The state of water-supply and sanitation services worldwide is a source of concern in several respects.
 

Why people want latrines?
A survey of rural households in the Philippines elicited the following reasons for satisfaction with a new latrine:
1) lack of flies;
2) cleaner surroundings;
3) privacy;
4) less embarrassment when friends visit;
5) reduced gastrointestinal disease.

This suggests that health is a less intense motivator than dignity, convenience and social status.
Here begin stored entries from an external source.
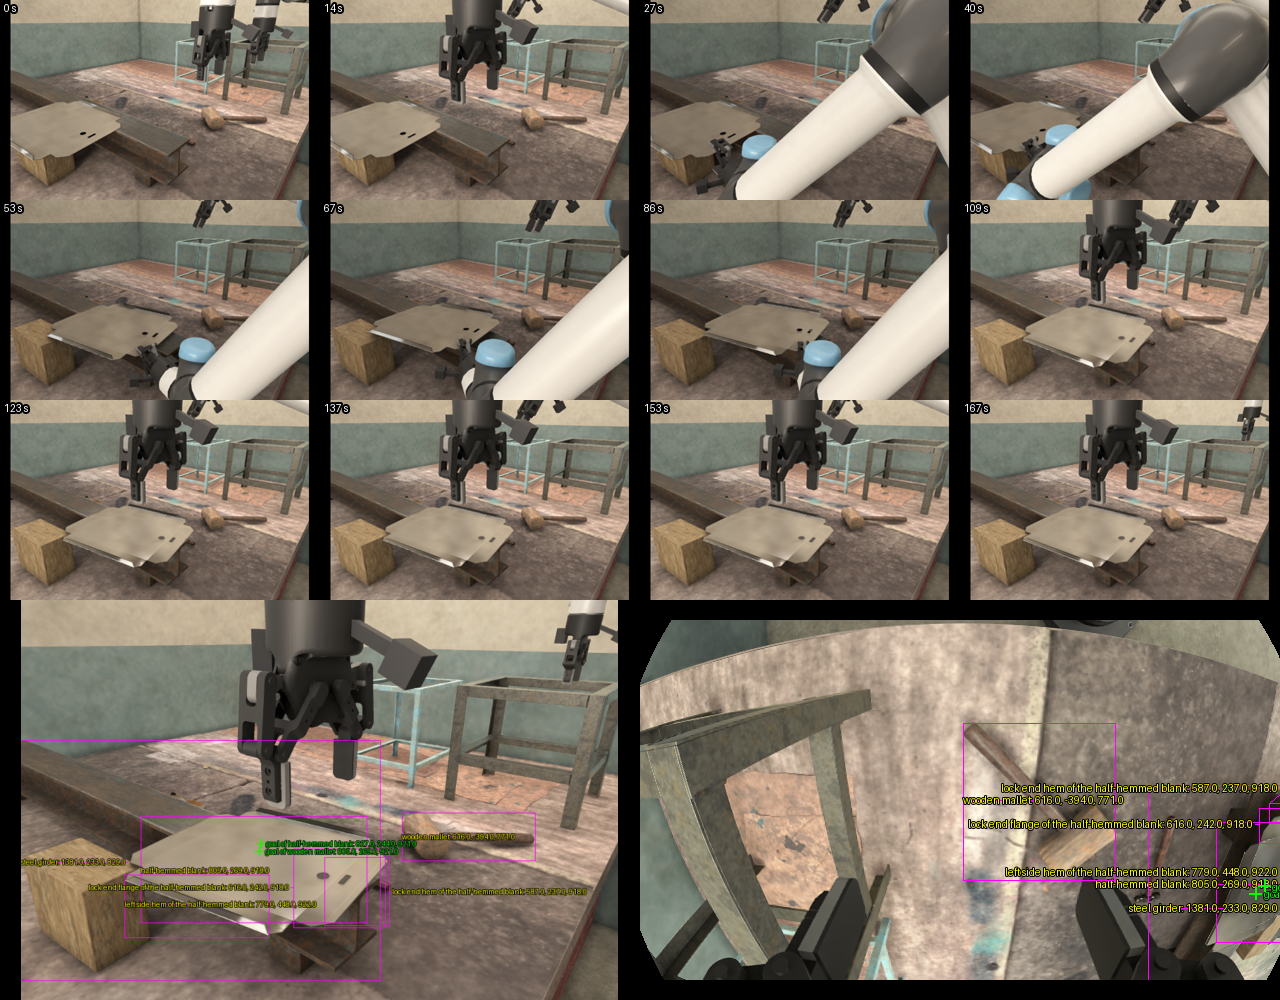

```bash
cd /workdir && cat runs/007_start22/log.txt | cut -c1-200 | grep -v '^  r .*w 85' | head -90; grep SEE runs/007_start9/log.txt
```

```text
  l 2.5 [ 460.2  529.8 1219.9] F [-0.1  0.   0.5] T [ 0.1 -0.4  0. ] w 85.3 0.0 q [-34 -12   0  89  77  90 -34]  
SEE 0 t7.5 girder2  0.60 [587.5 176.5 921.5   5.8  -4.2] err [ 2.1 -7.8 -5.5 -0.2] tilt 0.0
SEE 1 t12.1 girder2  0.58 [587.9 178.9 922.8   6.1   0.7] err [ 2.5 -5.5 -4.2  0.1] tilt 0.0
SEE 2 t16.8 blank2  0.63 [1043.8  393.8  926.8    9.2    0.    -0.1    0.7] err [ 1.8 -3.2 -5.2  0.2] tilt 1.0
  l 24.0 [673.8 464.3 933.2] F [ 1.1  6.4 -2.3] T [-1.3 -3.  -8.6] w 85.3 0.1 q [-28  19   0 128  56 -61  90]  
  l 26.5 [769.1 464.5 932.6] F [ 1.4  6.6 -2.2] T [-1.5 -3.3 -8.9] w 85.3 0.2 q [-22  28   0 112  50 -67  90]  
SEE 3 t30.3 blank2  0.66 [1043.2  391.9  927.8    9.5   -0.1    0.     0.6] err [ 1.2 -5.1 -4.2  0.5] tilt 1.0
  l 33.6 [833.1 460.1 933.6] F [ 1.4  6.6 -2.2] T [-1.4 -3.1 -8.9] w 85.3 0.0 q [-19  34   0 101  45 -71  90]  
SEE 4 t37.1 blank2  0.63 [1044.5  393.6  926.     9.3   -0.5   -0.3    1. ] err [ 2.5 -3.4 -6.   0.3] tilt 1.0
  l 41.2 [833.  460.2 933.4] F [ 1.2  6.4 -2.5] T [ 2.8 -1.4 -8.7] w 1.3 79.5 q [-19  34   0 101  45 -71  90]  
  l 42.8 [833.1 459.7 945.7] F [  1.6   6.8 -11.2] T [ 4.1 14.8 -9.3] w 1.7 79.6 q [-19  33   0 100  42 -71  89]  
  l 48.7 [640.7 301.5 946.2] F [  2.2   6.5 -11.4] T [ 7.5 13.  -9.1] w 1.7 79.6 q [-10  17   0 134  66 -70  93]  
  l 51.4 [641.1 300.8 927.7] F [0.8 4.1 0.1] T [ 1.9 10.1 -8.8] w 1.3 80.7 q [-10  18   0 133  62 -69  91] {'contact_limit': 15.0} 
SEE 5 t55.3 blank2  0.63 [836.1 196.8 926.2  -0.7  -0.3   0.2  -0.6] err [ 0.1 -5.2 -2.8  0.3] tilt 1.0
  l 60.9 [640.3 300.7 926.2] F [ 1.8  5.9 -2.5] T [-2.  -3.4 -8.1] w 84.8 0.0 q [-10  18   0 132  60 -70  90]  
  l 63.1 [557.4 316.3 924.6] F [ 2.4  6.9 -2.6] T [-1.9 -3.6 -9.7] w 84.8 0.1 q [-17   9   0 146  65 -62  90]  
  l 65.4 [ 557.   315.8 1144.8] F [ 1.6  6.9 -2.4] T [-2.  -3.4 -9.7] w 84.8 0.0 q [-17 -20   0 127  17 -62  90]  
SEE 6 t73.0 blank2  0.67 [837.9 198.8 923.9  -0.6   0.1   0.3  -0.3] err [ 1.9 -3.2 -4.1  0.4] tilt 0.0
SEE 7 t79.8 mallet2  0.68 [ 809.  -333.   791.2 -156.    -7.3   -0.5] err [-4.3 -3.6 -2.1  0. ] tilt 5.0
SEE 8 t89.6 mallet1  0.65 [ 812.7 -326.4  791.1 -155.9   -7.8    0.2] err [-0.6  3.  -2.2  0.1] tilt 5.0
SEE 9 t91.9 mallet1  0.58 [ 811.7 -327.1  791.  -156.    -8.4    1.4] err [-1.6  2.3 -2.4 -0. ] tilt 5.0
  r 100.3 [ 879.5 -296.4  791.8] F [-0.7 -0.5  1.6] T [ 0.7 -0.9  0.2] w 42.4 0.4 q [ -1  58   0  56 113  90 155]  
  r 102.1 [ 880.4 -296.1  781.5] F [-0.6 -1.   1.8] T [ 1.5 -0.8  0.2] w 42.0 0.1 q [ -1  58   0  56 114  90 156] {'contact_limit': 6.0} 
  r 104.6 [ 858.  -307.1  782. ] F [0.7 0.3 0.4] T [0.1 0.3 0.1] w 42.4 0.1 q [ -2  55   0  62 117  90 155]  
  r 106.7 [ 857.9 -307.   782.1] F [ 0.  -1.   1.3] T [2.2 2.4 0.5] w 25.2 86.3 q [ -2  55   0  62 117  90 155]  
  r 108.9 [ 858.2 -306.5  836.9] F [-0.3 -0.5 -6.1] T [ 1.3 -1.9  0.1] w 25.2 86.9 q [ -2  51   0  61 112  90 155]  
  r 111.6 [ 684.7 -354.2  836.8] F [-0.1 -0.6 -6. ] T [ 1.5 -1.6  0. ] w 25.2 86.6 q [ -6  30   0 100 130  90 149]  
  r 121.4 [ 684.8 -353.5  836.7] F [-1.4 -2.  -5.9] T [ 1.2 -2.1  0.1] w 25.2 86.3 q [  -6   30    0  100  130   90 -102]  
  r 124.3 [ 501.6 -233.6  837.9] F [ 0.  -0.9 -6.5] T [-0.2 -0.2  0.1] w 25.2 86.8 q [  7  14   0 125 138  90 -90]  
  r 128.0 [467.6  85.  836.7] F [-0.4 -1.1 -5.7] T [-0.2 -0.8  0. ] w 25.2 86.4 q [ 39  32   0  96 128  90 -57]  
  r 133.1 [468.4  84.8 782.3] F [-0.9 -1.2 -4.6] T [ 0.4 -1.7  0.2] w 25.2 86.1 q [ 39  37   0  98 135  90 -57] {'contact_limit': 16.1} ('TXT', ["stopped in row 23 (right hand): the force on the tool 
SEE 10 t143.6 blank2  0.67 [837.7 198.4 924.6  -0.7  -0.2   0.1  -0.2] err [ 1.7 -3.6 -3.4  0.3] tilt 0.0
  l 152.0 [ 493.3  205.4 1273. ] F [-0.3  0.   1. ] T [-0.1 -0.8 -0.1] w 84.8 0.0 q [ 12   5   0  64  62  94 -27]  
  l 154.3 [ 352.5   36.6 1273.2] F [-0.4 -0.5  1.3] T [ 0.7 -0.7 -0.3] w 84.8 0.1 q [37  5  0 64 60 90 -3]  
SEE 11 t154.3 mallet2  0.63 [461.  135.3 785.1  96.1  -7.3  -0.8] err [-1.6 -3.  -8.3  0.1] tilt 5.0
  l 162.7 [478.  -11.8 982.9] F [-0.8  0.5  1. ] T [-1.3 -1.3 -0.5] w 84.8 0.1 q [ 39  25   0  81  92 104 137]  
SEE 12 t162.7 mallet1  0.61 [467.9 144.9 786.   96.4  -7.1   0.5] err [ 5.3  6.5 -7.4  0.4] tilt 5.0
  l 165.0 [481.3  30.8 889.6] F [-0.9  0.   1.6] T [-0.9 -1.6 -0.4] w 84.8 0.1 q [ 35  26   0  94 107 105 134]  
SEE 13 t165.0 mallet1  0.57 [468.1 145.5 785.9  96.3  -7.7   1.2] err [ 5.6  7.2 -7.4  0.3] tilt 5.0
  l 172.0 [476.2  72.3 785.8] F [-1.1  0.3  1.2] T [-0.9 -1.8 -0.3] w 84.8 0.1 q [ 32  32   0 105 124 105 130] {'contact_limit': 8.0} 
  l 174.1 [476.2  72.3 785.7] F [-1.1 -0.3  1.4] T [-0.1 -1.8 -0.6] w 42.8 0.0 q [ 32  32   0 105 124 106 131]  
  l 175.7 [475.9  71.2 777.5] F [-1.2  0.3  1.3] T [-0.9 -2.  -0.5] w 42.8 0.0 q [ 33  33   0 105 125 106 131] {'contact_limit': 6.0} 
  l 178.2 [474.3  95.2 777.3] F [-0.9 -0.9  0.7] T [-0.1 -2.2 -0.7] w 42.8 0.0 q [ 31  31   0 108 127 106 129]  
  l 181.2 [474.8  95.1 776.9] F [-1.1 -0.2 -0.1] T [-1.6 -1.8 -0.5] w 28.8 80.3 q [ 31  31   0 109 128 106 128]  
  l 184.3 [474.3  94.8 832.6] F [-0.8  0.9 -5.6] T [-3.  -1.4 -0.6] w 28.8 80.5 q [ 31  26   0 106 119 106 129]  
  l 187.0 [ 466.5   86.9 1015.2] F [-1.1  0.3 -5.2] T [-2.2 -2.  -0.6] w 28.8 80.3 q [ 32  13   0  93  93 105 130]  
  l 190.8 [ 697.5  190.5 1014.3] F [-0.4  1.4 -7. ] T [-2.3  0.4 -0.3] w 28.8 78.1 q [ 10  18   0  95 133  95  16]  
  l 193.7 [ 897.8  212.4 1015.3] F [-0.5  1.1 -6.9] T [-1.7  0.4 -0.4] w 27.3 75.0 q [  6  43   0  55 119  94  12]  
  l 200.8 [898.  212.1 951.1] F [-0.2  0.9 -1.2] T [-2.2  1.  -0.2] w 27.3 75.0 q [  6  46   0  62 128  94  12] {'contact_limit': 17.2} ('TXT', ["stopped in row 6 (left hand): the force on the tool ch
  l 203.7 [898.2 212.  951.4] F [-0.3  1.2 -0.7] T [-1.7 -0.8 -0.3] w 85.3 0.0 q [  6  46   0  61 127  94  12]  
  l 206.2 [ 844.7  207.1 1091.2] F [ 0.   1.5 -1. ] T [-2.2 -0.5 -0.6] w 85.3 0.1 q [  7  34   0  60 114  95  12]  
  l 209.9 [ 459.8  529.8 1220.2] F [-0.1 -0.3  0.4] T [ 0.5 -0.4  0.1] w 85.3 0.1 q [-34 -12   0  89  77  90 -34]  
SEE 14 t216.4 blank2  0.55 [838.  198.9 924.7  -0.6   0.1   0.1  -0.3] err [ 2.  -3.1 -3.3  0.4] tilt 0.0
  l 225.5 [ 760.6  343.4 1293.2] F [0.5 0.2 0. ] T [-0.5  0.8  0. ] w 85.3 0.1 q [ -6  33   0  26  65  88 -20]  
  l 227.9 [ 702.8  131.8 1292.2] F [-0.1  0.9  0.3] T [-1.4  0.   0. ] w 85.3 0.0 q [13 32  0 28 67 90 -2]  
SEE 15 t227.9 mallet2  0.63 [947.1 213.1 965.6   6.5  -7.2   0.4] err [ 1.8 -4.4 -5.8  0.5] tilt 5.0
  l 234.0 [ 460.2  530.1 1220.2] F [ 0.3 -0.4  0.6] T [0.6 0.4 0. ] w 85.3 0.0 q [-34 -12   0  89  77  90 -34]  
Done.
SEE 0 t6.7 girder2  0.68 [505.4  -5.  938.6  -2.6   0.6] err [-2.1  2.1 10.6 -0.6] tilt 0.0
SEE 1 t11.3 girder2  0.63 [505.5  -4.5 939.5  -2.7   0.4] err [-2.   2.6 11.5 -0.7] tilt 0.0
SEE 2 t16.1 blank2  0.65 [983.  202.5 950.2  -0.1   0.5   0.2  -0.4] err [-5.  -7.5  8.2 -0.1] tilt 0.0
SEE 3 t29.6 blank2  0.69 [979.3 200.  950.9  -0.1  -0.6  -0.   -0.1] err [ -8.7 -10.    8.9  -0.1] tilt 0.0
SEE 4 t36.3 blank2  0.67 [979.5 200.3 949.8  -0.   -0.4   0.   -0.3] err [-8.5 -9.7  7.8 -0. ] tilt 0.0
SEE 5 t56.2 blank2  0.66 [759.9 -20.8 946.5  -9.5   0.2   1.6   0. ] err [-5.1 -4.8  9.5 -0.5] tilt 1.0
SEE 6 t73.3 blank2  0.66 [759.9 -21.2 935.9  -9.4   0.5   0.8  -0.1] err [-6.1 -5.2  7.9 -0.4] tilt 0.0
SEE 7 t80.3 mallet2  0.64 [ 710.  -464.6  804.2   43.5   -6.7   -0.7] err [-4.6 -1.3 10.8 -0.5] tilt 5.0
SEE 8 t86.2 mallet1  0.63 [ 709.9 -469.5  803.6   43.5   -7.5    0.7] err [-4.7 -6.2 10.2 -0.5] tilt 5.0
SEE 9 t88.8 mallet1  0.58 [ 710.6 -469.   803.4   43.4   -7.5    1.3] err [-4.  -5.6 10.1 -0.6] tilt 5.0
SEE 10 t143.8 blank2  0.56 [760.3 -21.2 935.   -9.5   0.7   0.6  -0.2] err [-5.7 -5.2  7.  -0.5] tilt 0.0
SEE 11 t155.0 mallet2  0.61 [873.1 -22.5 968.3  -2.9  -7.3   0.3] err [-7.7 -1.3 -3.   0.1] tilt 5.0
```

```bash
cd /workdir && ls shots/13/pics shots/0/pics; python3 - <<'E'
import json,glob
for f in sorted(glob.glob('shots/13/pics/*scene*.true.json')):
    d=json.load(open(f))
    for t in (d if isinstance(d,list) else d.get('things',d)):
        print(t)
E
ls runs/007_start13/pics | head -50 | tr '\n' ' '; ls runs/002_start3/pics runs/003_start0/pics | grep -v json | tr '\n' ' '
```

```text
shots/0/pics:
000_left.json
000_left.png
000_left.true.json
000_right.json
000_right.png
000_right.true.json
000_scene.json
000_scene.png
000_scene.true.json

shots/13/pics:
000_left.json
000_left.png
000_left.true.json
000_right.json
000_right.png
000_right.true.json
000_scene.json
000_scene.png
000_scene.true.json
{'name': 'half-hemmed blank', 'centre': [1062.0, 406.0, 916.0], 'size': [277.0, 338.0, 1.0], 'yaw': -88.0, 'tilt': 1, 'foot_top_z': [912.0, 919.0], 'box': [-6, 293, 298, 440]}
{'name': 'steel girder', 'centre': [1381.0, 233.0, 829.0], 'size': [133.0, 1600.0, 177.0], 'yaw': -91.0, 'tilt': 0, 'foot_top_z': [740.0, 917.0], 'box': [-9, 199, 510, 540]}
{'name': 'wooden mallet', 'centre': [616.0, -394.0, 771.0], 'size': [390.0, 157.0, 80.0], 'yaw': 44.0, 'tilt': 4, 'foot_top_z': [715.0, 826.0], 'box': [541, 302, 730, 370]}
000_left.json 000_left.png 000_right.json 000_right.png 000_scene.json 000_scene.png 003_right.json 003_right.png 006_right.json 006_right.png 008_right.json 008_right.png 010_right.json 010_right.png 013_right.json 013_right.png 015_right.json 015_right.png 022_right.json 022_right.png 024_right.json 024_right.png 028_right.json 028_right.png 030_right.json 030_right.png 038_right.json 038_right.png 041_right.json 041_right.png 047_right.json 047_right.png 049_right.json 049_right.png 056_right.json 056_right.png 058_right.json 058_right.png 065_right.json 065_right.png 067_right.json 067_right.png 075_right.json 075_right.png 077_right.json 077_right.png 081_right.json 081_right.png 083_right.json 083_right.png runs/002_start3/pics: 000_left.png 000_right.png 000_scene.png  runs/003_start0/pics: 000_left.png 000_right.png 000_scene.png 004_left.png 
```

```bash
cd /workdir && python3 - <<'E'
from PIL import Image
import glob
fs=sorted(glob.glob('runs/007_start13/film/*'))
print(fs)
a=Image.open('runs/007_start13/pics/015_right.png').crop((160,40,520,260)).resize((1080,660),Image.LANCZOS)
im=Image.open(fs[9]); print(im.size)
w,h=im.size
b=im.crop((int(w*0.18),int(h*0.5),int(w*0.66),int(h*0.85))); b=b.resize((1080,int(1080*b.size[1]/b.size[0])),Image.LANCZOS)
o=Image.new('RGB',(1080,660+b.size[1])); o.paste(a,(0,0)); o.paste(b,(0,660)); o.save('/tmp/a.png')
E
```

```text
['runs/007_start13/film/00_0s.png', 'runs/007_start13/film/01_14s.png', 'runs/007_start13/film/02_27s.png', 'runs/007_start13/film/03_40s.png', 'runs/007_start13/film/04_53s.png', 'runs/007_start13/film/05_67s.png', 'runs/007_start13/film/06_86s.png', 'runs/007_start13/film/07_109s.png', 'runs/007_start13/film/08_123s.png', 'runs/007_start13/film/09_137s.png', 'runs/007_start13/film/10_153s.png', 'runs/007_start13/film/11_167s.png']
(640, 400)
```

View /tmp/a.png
Source: WHO/EHG/97.8, 1997 (unpublished)


Globally, 1 billion people are currently without access to improved water supply and 2.6 billion have no form of improved sanitation services (figures for 2004).  Most of these people live in Asia and Africa.  In Africa, for example, 2 out of 5 people lack an improved water supply.

Significant disparities exist between rural and urban services, which continue to contribute to the burden of life in rural areas.  People who live in the informal, overcrowded peri-urban settlements spawned by urbanization, also have especially low coverage.

Increasingly, surface and groundwater sources are being polluted by pesticides, and by industry and untreated household waste water.

The over-extraction of water for agriculture and manufacturing, which causes the water table to decline, is another bad practice, which threatens the sustainability of these resources in many parts of the world.

Planners of water development projects often do not consider the interdependence between water supply and health.  This can lead to negative consequences, such as the introduction of malaria or schistosomiasis into areas where it previously did not exist.